Quand un enfant renverse le liquide de son jouet pour faire des bulles, on le remplace souvent par du liquide vaisselle et… cela fonctionne moins bien. Existe-t-il une meilleure recette pour faire des bulles de savon ? Des spécialistes de cette question sont les artistes qui manipulent les bulles dans leurs spectacles. L’un d’eux nous a donné une recette souvent utilisée pour que nous puissions mieux comprendre les mécanismes physiques qui se cachent derrière.
Il nous a fallu identifier quelle expérience bien contrôlée permet de tester les recettes. Cette expérience doit être reproductible, c’est-à-dire donner le même résultat si on la répète plusieurs fois de suite. Nous avons donc travaillé à une température et à une humidité d’air constantes. En effet, ces paramètres sont très importants, car ils modifient la vitesse d’évaporation du liquide. Or les bulles de savon sont formées d’un mince film de liquide qui encapsule de l’air. Si ce film devient trop mince, la bulle éclate plus facilement. Donc plus la vitesse d’évaporation est importante, plus le liquide s’évapore vite, plus le film s’amincit et plus la bulle éclate rapidement.
Quelle quantité de liquide vaisselle pour réussir ses bulles de savon ?
Nous avons identifié deux expériences différentes. Dans la première, nous déposons une bulle de savon sur une surface et nous mesurons son temps de vie. Cela permet de mesurer la stabilité de la bulle pour une recette donnée. Dans une deuxième expérience, nous trempons un anneau en plastique dans un liquide savonneux et nous soufflons dedans toujours avec la même vitesse grâce à un contrôleur de pression. Nous comptons le nombre de bulles ainsi créées.
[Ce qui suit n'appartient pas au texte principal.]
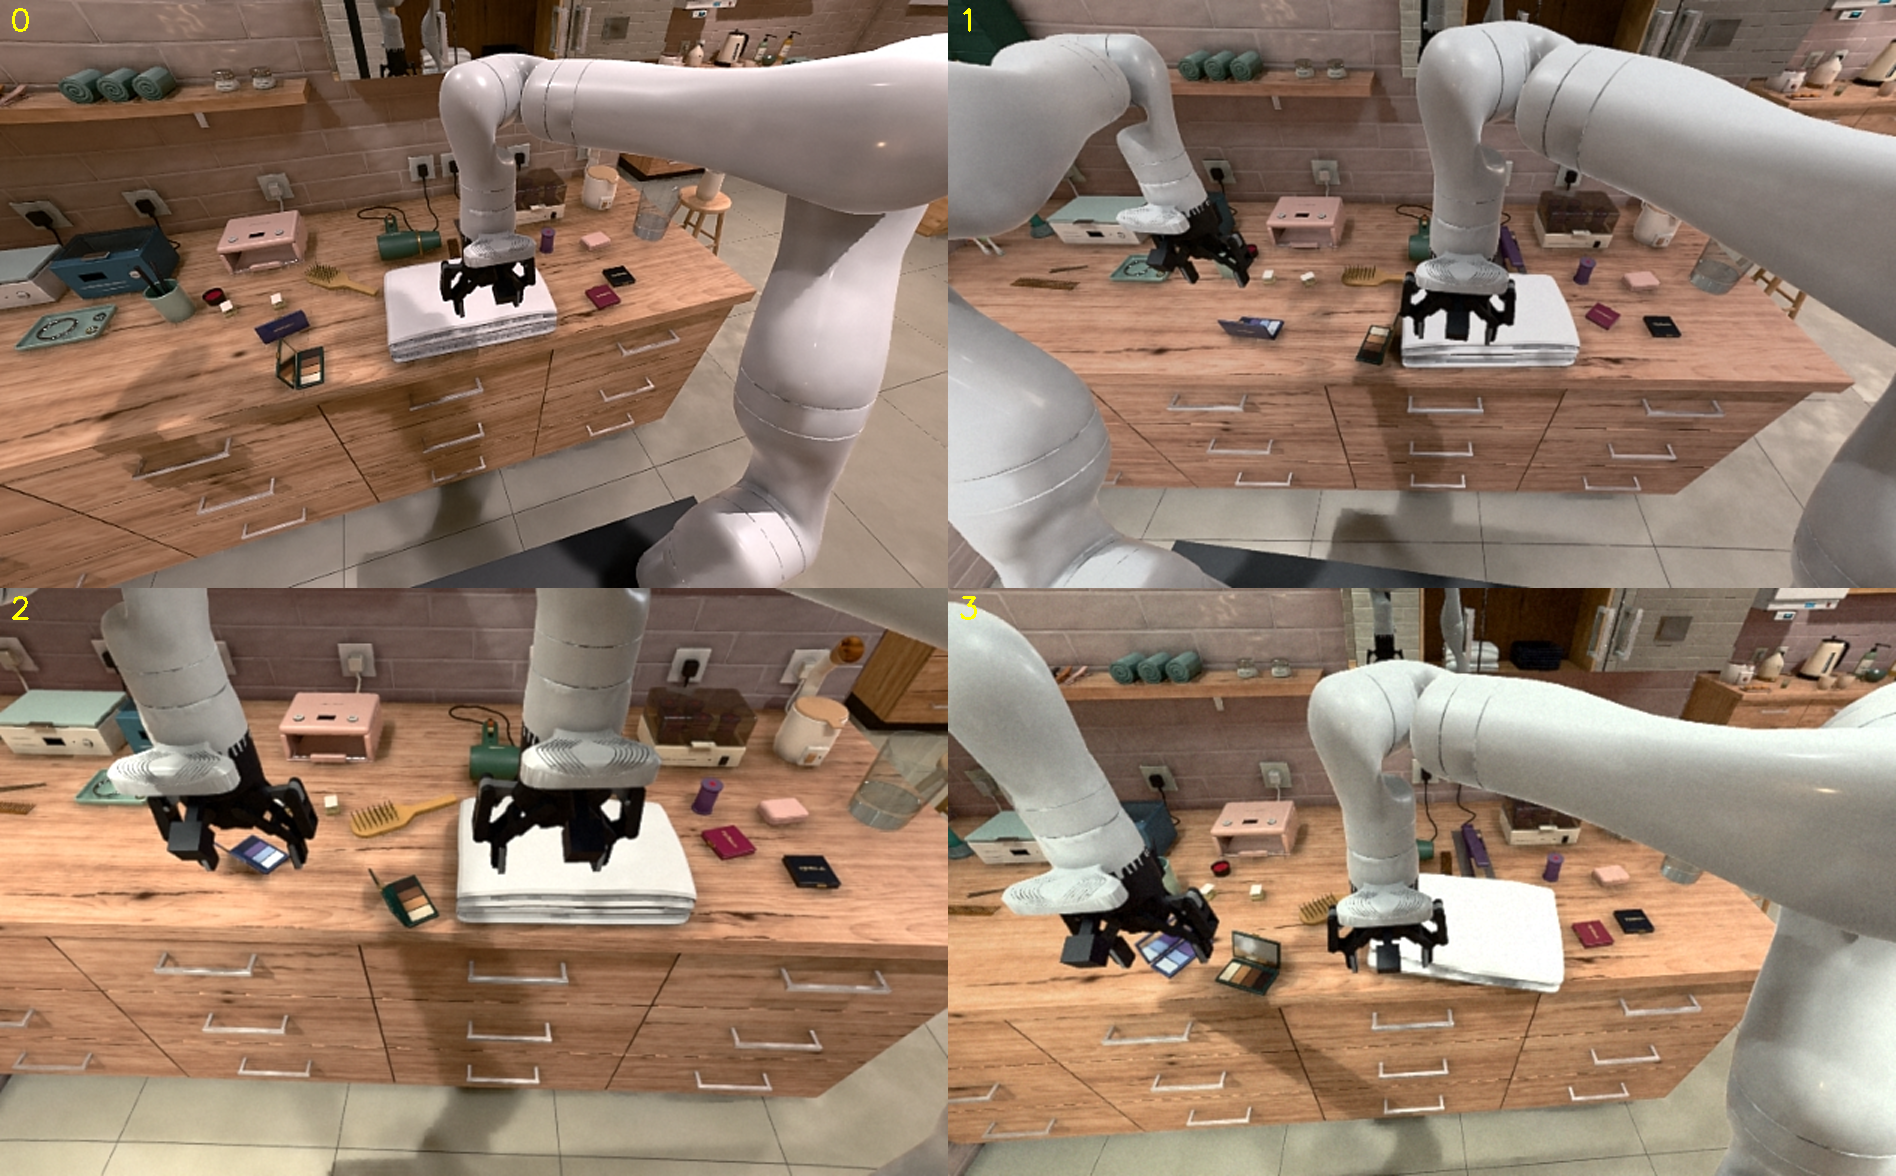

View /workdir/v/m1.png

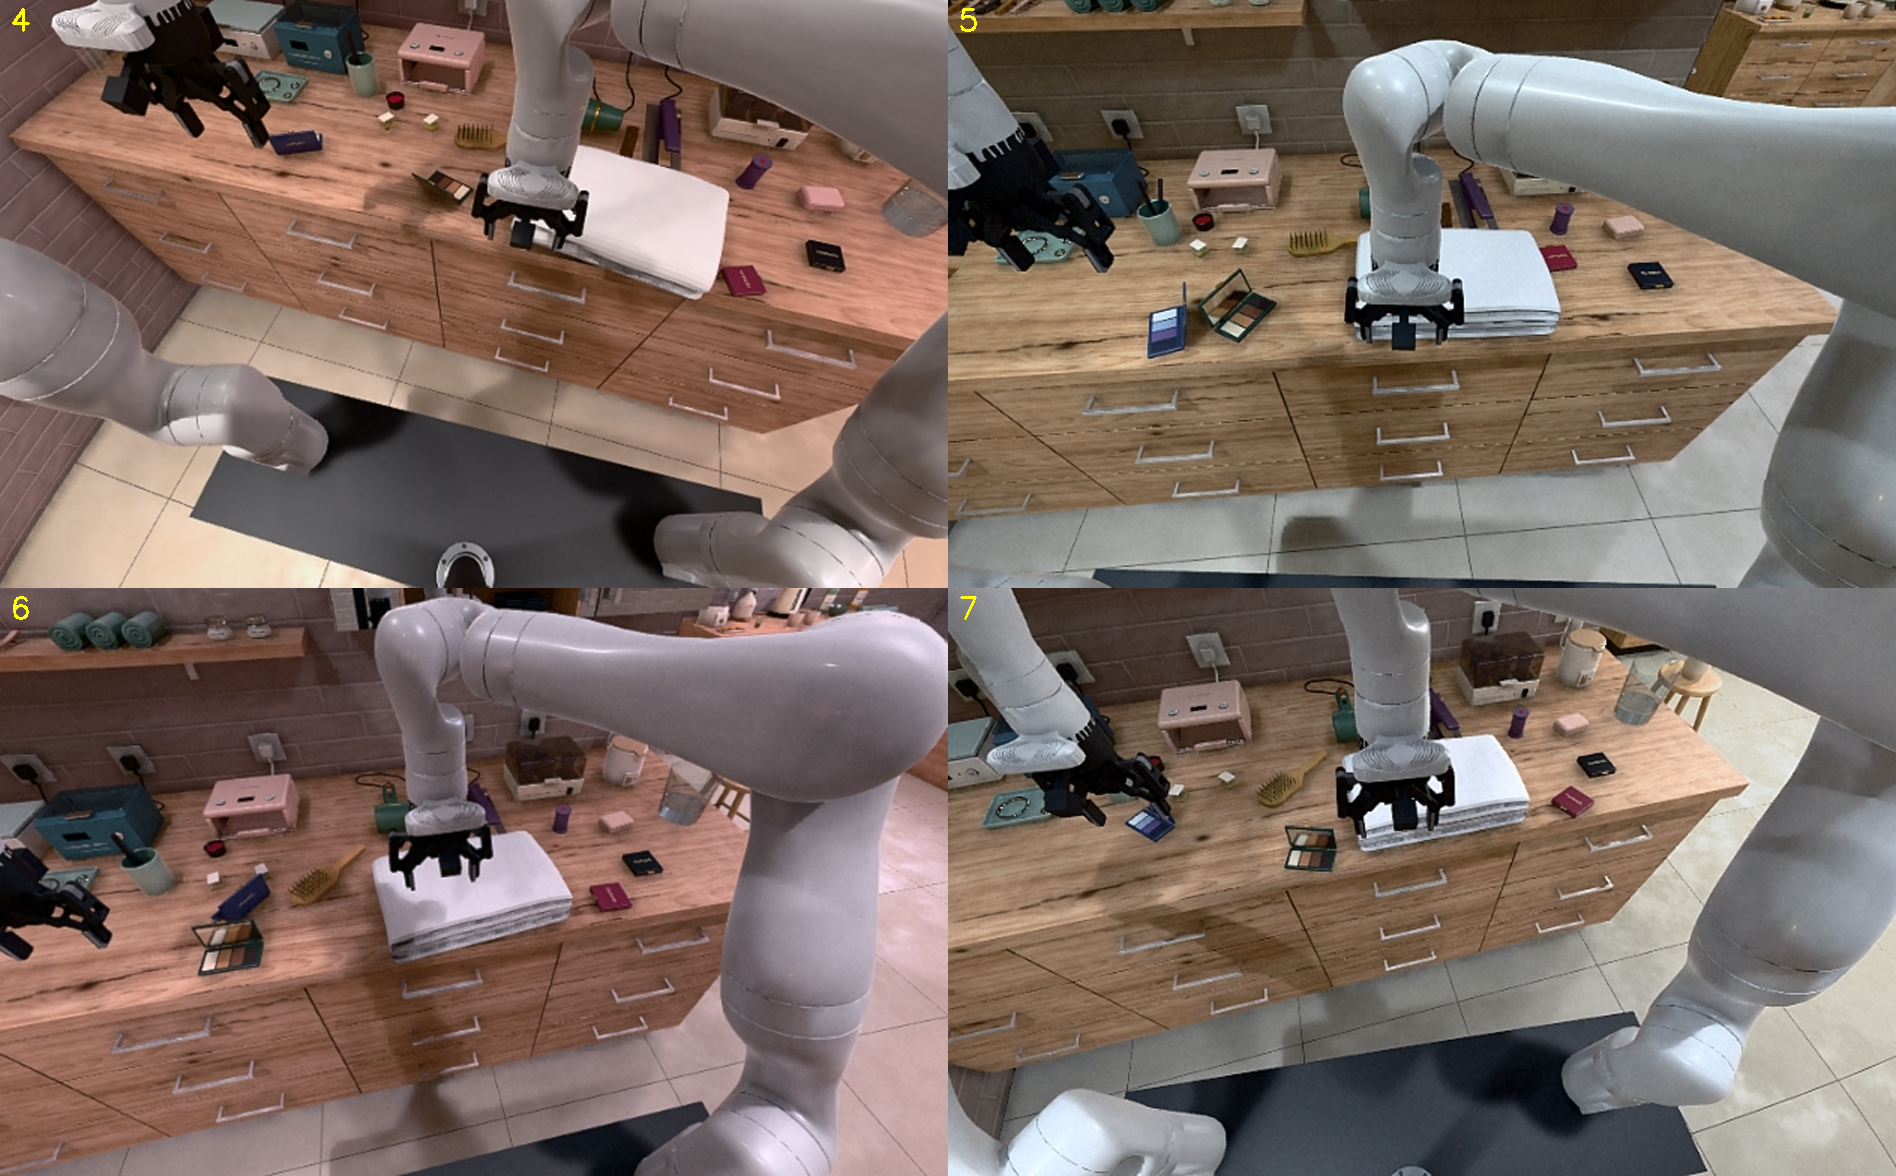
Le résultat surprenant de notre étude est que les recettes qui donnent des bulles qui vivent longtemps ne sont pas forcément celles qui permettent de faire de nombreuses bulles. Les bonnes recettes sont le fruit d’un compromis. Ainsi, on sait qu’il faut mettre du liquide vaisselle pour faire des bulles de savon. C’est lui qui contient les molécules de savon. Si l’on en met peu, les bulles durent longtemps, mais elles sont difficiles à former. Si on en met trop, on peut fabriquer de nombreuses bulles qui éclatent très vite. C’est le compromis entre ces deux observations qui mènent à la quantité de liquide vaisselle utilisée par les artistes : 4 % en volume c’est-à-dire 40 mL de liquide vaisselle dans 960 mL d’eau pour le liquide vaisselle particulier que nous avons étudié.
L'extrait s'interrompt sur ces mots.